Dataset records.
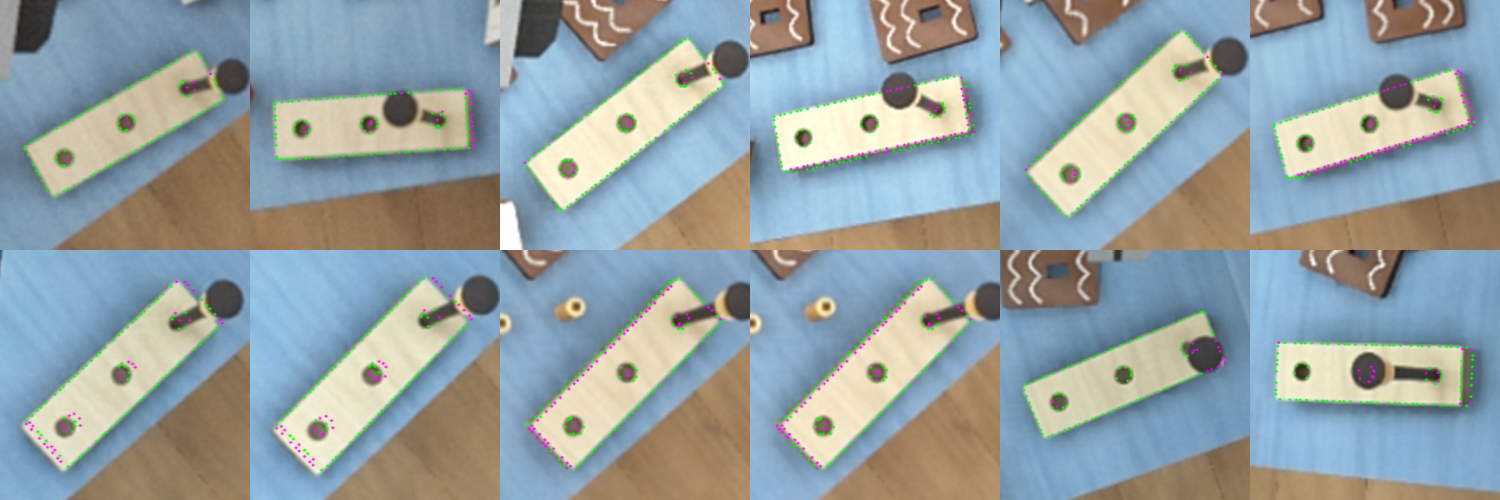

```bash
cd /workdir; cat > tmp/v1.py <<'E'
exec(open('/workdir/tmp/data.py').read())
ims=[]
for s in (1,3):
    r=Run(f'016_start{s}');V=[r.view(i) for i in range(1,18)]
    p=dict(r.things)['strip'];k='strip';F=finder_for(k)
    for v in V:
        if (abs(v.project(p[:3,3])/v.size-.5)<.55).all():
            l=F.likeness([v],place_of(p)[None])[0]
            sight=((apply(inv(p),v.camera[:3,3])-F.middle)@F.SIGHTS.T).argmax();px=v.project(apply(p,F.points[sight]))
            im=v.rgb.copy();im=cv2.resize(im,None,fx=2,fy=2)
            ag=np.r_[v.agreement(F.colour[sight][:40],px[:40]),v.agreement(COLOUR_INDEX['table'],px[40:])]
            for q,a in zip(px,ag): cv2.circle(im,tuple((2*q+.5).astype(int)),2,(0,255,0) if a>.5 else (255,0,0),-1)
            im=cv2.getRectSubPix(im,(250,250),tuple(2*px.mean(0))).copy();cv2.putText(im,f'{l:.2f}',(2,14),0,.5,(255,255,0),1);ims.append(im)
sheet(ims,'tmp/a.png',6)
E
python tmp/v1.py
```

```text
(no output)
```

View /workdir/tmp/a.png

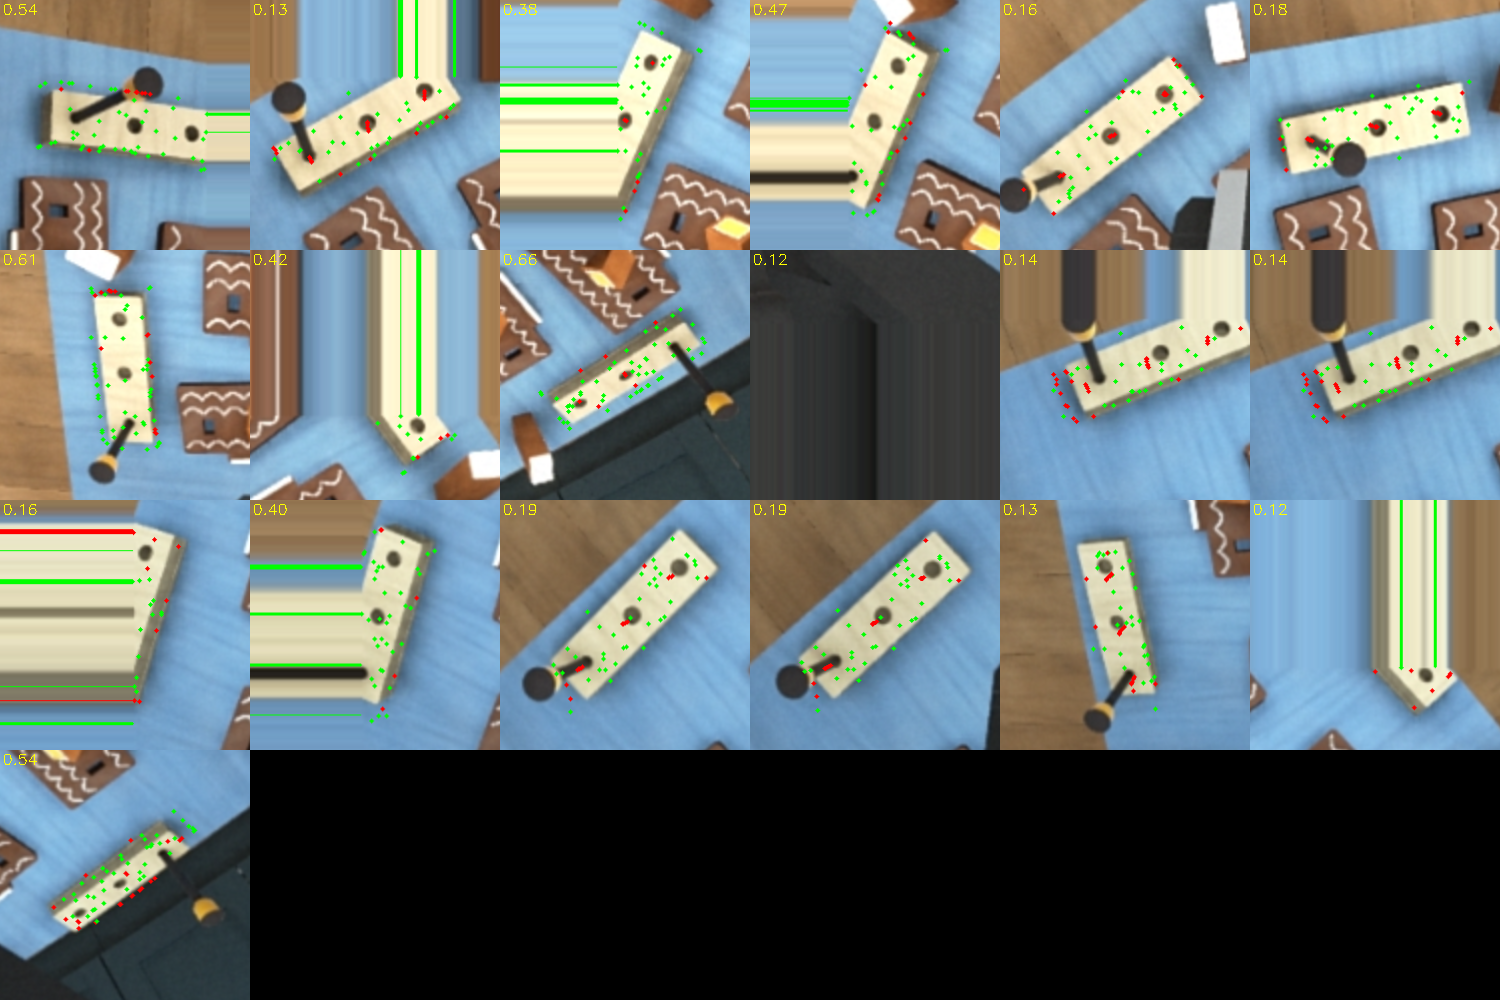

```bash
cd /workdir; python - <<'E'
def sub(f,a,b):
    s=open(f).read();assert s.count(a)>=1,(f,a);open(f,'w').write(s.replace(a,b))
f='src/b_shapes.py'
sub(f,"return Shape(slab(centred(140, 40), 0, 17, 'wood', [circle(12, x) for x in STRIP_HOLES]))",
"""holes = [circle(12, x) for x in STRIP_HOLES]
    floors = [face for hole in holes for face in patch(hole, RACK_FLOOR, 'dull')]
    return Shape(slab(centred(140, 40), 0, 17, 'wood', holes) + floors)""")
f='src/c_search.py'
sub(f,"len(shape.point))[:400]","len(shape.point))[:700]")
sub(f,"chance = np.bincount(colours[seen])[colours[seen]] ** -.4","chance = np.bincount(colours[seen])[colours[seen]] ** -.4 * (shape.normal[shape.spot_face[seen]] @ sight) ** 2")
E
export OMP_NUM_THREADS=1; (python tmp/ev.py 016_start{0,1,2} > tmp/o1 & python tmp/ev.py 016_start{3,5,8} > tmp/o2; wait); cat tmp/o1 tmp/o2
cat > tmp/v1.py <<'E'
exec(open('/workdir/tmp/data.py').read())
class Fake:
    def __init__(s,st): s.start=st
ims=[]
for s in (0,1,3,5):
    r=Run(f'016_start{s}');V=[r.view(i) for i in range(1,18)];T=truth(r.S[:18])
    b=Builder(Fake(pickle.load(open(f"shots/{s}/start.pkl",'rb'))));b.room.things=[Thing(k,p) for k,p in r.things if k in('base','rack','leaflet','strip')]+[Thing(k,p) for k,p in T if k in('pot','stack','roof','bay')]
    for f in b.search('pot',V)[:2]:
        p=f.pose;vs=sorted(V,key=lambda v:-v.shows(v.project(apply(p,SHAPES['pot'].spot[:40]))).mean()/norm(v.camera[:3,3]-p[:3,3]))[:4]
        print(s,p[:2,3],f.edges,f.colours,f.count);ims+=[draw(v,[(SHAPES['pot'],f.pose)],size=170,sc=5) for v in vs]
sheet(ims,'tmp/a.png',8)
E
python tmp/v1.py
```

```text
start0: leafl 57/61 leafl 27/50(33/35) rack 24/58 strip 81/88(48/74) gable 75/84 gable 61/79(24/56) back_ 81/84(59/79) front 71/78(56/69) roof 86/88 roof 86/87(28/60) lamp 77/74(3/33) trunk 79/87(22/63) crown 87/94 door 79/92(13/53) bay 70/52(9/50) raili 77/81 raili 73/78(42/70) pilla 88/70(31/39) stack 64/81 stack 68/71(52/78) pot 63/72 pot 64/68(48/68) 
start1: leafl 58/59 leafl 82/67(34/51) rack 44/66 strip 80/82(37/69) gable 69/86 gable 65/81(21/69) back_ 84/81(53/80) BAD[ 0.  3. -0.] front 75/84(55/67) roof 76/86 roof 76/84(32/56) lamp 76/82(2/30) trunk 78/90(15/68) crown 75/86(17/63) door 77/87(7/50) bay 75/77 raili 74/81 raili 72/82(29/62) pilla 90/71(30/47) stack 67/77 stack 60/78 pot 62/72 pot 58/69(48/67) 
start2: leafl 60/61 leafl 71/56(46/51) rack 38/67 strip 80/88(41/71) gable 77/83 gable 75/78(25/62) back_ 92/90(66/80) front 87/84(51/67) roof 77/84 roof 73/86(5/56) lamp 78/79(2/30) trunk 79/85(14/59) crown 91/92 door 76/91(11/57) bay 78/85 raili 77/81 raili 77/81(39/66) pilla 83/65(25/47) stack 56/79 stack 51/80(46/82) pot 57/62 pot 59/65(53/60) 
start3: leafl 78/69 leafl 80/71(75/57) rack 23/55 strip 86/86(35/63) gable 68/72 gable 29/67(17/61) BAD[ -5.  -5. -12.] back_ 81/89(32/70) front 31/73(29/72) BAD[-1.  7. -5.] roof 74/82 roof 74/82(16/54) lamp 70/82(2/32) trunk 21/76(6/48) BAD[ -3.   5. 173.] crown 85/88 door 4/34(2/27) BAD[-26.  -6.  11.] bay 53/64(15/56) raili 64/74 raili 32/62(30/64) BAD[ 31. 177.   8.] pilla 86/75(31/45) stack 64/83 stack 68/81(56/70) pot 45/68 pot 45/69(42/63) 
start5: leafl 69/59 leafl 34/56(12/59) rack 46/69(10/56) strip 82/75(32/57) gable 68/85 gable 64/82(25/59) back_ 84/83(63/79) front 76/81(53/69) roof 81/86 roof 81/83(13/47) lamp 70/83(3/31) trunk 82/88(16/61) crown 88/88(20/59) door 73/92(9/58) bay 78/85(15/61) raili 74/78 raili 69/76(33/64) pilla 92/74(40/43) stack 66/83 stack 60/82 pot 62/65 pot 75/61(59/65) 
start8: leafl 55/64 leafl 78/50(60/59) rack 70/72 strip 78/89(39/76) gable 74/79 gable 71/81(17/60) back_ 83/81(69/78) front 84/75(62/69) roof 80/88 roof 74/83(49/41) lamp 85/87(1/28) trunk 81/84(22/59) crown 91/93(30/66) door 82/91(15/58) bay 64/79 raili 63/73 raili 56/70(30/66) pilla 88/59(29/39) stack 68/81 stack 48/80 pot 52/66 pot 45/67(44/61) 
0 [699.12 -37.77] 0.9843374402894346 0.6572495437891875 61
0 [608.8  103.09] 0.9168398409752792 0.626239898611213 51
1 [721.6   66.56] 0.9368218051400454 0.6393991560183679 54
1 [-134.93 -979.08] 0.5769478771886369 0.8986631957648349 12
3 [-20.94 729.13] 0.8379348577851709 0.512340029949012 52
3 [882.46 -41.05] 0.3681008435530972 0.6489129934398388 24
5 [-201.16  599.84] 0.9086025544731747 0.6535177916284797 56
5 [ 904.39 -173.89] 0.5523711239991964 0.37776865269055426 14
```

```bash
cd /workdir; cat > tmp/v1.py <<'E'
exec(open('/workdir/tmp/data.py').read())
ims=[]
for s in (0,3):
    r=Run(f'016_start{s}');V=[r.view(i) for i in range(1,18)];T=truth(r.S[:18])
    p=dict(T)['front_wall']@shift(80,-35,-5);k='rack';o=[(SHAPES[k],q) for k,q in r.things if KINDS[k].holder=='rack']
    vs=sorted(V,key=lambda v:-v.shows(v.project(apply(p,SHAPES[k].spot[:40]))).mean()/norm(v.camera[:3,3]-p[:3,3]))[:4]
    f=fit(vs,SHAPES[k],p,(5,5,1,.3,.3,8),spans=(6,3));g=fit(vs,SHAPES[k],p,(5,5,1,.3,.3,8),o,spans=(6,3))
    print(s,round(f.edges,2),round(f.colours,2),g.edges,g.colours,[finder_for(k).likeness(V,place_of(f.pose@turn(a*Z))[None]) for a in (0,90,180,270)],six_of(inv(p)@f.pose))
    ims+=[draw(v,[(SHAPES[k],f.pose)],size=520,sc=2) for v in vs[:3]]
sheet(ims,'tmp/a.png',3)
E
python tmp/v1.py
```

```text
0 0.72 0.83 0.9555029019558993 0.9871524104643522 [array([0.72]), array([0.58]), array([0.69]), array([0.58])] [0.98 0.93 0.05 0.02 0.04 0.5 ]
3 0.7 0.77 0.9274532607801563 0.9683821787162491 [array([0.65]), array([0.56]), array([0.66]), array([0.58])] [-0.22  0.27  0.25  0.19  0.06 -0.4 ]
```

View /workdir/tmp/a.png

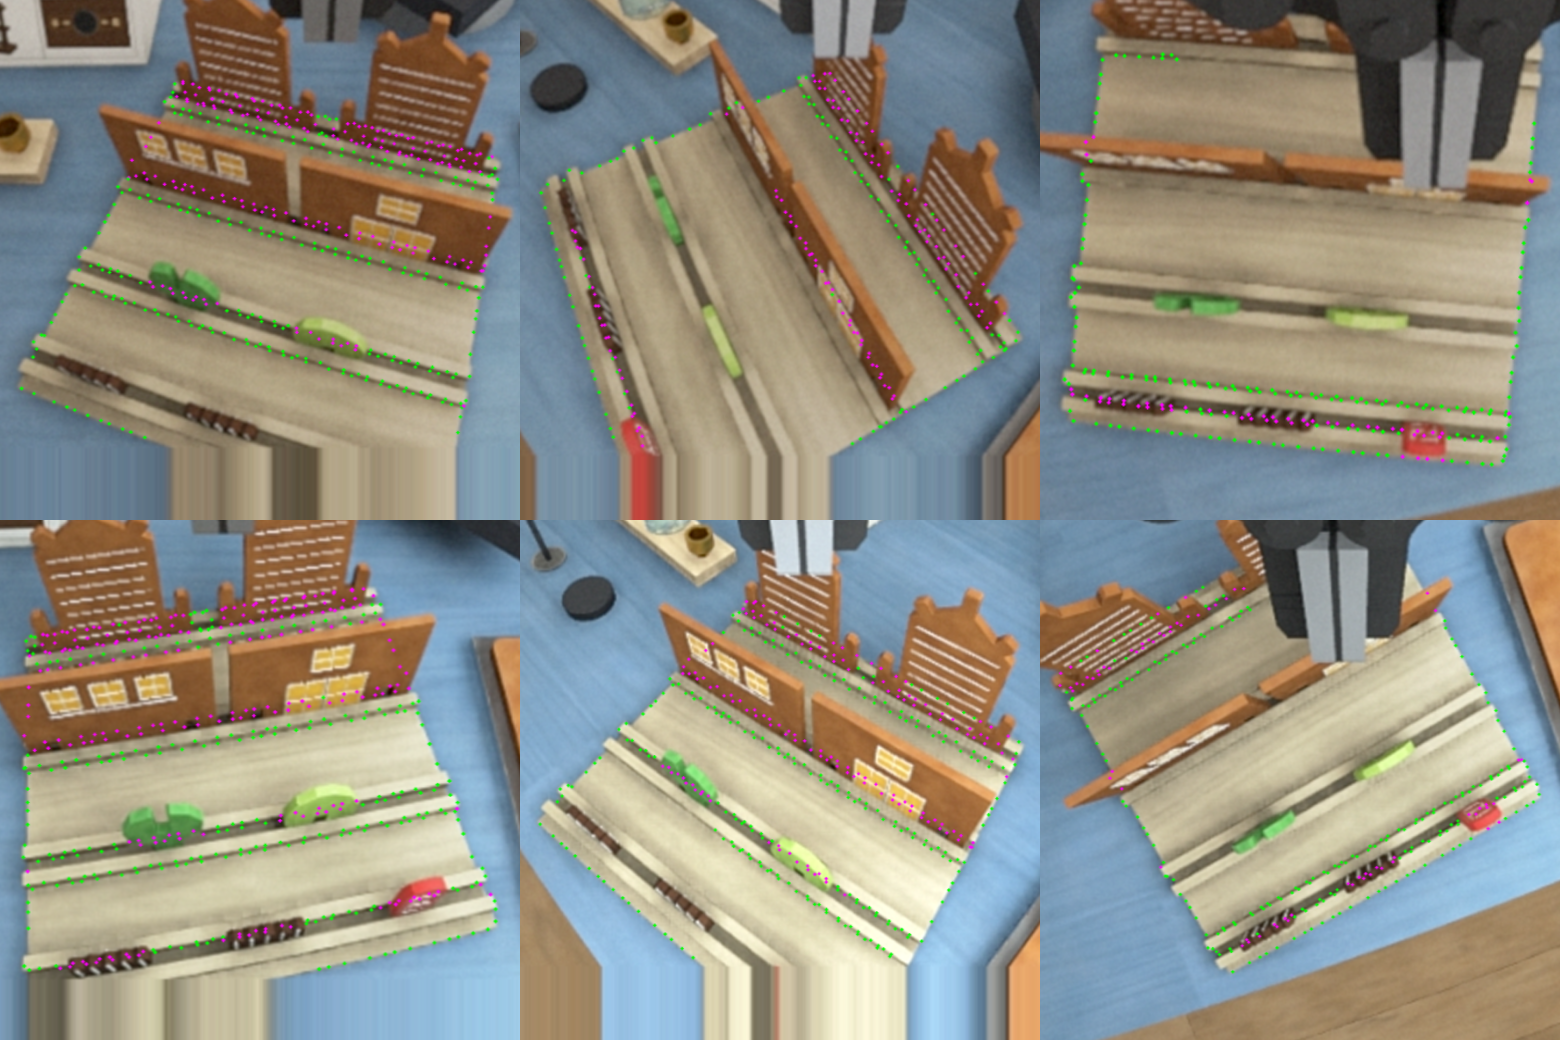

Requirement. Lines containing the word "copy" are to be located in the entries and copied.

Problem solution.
            im=v.rgb.copy();im=cv2.resize(im,None,fx=2,fy=2)
            im=cv2.getRectSubPix(im,(250,250),tuple(2*px.mean(0))).copy();cv2.putText(im,f'{l:.2f}',(2,14),0,.5,(255,255,0),1);ims.append(im)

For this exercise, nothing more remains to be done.